In the workforce, it's well documented that women tend to earn less for the same jobs. While some of that is likely from some men who refuse to accept women as competent—which I've seen and experienced—I suspect some of that's because we're less likely to ask for raises. Also, I've observed that we're more likely to have someone try to play our empathy, to get us to put up with things a guy would be more likely to ditch.

Note that I do say "more likely". Anybody can be maniplated. But women in general are more prone to getting caught up in emotions.

Interestingly, from my experience as an editor, women in general also tend to have a different writing style than men. Women are more likely to need the editorial pen cut redundant emotions and add the completion of actions. Men are more likely to need help making sure sufficient character emotions are on the page to supplement character motivation.

Of course, there are exceptions. But the answer to a man's action-heavy or a woman's emotion-heavy narrative isn't to make them sound like the other gender or even to make them sound genderless. It's to ensure that the reader can understand what's going on and why. Beyond that, there are different levels of detail about character intention, motivation, action, and speech. Different authors and different stories will focus on different things. That's part of what gives writers their styles.

What does this have to do with sexism and stereotyping in entertainment?

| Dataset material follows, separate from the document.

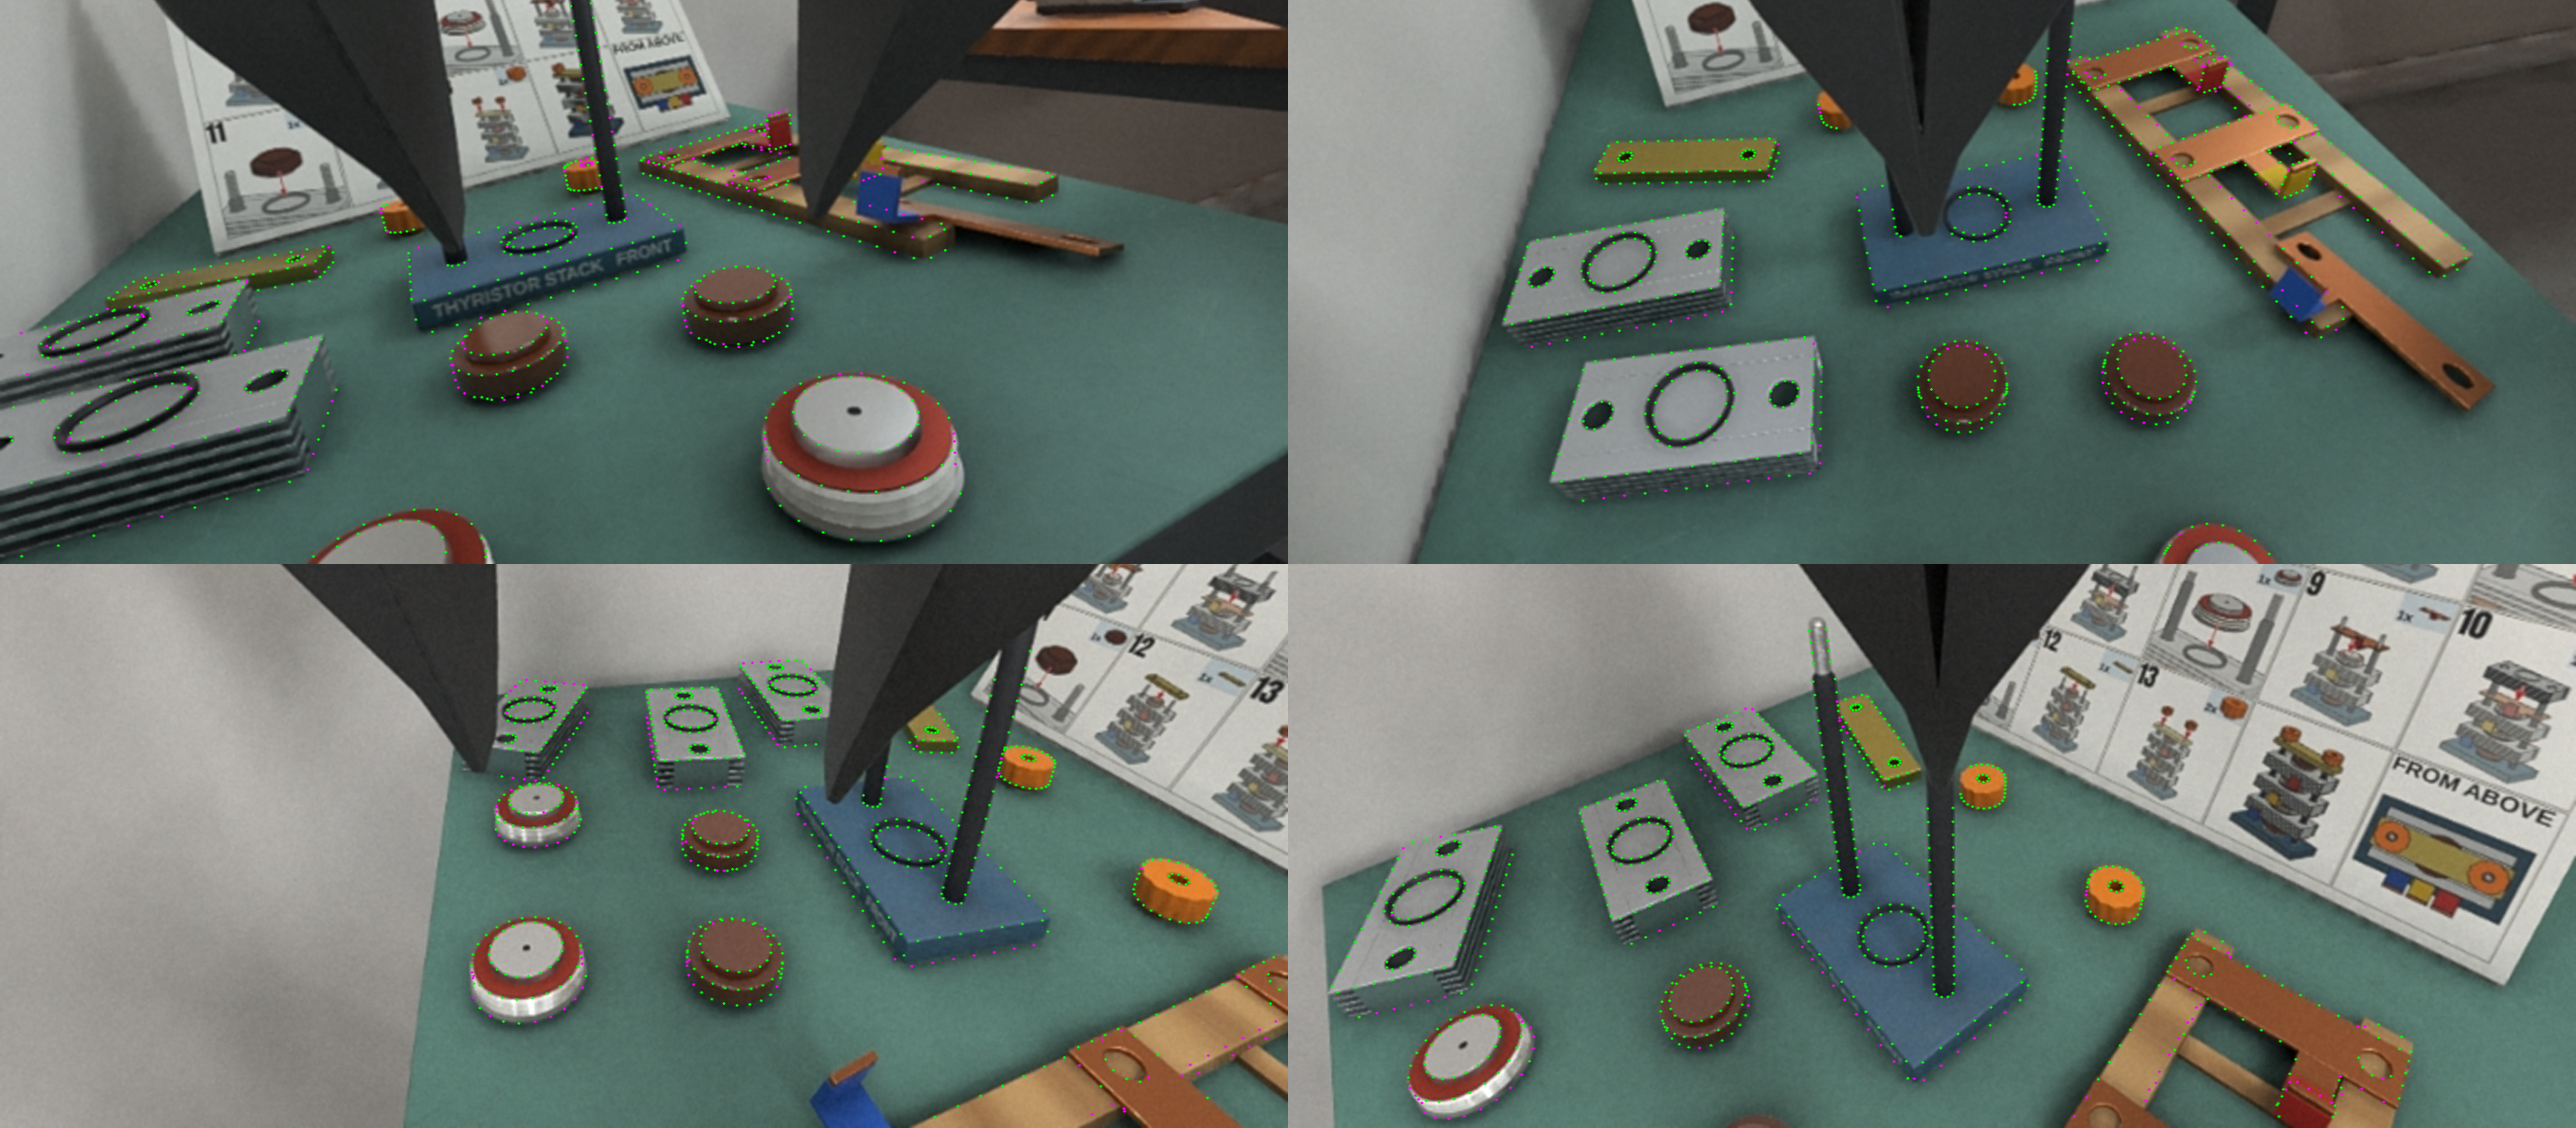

Writers need to write about a variety of people, at least some of whom should differ from the author. It's far easier to write to a stereotype than to try to comprehend someone who's completely different than you. But a person's comprehension of others is limited by their own experience, practice, and interest in dowing so. When writers try to avoid stereotypes but they think the other gender might as well be aliens to them, their characters all tend to sound like…the author's own gender.

Is there something wrong with having a empathic male or action-oriented female? Not at all. The problem comes when all your characters act one way or another.

I believe my own casts tend to be heavy on the females. That's not intentional, but it's a side effect of my own gender and my narrators being female, in situations wherein they'll probably associate most with their own gender. I do my best, though, to display a spread of characters, with their own strengths and weaknesses and competence. Evonalé is not Lallie. Aidan is not Aldrik or Liathen.

I like to think I did okay with conveying realistic characters, but that's readers' call. All I can do is stop and consider my writing, every so often, to make sure that I'm not reverting to stereotypes. That's all any writer can do. We're only human.

What do you think of sexism and stereotyping in entertainment? Do you have any examples to share or discuss?